Docs describe that dispatcher object can be configured with sharedmem:
func[griddim, blockdim, stream, sharedmem]
How do I refer to this value of sharedmem from within kernel function?
Thank you!
Docs describe that dispatcher object can be configured with sharedmem:
func[griddim, blockdim, stream, sharedmem]
How do I refer to this value of sharedmem from within kernel function?
Thank you!
You declare a shared array of 0 size, like:
cuda.shared.array(0, dtype=np.float32)
Note that all dynamic shared memory arrays alias, so if you want to have multiple dynamic shared arrays, you need to take disjoint views of the arrays.
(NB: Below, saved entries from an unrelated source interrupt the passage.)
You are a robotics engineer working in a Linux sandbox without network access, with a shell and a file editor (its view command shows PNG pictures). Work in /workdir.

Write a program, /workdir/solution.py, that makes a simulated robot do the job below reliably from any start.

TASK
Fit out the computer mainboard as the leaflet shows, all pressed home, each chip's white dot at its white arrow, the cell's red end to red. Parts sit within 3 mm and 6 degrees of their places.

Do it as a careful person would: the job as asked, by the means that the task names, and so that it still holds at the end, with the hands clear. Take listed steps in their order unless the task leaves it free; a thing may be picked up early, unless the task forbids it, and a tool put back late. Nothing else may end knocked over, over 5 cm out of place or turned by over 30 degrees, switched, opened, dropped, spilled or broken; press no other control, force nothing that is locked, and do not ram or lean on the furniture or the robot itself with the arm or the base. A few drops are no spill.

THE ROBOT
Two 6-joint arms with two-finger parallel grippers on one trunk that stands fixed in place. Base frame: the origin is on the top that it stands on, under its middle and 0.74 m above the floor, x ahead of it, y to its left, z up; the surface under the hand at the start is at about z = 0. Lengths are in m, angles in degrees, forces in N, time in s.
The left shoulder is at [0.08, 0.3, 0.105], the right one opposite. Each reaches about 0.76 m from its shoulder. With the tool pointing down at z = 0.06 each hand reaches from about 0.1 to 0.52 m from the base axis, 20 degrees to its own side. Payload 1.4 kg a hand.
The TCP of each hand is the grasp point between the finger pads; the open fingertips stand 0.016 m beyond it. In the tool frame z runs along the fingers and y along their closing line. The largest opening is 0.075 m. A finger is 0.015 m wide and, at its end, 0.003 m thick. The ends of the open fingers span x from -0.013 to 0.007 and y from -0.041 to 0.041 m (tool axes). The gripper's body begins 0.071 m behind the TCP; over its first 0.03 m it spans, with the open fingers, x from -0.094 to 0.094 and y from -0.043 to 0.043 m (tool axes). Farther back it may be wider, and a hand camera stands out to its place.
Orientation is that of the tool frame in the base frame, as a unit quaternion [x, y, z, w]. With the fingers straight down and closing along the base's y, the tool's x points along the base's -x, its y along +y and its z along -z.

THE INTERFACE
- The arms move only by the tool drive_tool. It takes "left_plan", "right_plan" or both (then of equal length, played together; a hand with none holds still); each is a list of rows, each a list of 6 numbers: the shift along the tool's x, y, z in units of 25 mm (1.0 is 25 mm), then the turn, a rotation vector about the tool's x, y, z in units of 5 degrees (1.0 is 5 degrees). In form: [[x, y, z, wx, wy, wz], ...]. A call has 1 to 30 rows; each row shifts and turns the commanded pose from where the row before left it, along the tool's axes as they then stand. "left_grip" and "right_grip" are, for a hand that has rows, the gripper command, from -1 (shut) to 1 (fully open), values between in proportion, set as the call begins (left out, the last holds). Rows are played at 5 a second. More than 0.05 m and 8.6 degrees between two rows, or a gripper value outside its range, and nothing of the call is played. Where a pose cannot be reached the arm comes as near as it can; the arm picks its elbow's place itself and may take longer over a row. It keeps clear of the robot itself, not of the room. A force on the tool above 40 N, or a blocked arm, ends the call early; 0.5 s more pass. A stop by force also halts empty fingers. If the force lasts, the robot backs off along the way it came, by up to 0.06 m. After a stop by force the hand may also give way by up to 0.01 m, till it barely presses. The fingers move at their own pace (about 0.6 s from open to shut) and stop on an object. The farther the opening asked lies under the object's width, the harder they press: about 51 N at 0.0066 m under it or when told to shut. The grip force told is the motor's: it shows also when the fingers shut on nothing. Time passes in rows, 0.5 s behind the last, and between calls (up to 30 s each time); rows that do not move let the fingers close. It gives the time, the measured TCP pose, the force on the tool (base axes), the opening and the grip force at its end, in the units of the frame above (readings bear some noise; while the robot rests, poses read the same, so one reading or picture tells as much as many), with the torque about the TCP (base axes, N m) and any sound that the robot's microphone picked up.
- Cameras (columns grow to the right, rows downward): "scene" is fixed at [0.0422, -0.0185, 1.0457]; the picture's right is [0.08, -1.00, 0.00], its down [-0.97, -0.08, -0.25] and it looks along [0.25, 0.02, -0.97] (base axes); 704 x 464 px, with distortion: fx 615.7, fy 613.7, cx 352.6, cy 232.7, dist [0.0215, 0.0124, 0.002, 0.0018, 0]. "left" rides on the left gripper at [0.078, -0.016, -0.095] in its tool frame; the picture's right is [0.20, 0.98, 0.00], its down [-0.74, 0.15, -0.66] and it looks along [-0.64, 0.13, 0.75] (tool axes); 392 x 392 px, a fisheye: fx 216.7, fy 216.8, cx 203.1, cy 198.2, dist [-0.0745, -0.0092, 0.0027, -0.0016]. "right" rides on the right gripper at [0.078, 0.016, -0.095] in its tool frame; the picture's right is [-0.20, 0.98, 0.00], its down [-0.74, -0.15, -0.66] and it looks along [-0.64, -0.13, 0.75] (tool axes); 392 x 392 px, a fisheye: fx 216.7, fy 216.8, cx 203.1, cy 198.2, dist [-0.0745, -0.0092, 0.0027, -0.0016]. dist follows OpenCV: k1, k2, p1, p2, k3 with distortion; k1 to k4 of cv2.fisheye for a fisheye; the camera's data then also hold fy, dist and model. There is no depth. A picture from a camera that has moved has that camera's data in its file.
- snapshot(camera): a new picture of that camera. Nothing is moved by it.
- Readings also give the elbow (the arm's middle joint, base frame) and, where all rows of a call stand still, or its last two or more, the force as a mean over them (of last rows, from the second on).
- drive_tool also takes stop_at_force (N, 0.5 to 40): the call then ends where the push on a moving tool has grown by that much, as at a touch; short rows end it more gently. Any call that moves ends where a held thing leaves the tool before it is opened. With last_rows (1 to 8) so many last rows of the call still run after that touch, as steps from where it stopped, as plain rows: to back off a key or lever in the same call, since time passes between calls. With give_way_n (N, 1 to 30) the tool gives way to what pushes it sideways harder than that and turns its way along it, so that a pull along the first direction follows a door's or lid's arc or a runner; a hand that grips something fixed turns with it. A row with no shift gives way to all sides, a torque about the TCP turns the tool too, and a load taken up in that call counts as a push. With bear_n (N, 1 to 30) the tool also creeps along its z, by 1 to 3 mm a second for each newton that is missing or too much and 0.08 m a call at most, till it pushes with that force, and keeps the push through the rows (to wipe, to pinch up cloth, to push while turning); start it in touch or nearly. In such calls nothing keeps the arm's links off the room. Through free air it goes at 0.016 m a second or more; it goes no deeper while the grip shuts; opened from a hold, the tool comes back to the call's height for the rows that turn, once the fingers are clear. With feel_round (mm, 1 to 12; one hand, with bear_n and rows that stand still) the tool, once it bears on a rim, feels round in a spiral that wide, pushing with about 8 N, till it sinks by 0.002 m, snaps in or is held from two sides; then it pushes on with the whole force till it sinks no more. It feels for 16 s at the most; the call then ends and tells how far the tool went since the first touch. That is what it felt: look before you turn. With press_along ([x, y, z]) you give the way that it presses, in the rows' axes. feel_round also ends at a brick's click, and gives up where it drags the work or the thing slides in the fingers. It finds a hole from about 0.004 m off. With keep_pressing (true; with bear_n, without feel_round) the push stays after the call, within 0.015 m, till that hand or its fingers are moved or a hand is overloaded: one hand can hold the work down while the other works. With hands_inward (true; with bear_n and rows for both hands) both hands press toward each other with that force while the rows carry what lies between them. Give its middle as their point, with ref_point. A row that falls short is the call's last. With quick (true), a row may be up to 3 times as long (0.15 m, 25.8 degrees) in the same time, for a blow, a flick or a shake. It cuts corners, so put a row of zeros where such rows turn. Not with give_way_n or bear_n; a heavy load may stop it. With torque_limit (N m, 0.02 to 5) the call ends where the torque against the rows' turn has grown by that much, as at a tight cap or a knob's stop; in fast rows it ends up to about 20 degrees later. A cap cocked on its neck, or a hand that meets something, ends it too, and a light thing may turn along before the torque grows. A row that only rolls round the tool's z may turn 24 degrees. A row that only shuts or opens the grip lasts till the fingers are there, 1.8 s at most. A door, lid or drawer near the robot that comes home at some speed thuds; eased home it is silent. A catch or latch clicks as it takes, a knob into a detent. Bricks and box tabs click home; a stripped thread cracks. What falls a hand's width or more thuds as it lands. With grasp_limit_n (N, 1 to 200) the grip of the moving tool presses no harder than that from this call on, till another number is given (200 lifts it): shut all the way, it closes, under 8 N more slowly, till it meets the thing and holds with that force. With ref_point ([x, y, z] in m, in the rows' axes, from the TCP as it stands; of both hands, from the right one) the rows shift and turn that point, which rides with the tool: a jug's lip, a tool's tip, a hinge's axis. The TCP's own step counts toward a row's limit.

As an example, consider:
from numba import cuda
import numpy as np
@cuda.jit
def f():
f32_arr = cuda.shared.array(0, dtype=np.float32)
i32_arr = cuda.shared.array(0, dtype=np.int32)
f32_arr[0] = 3.14
print(f32_arr[0])
print(i32_arr[0])
f[1, 1, 0, 4]()
cuda.synchronize()
This allocates 4 bytes of shared memory (large enough for one int32
or one float32
) and declares dynamic shared memory arrays of type int32
and of type float32
. When f32_arr[0]
is set, this also sets the value of i32_arr[0]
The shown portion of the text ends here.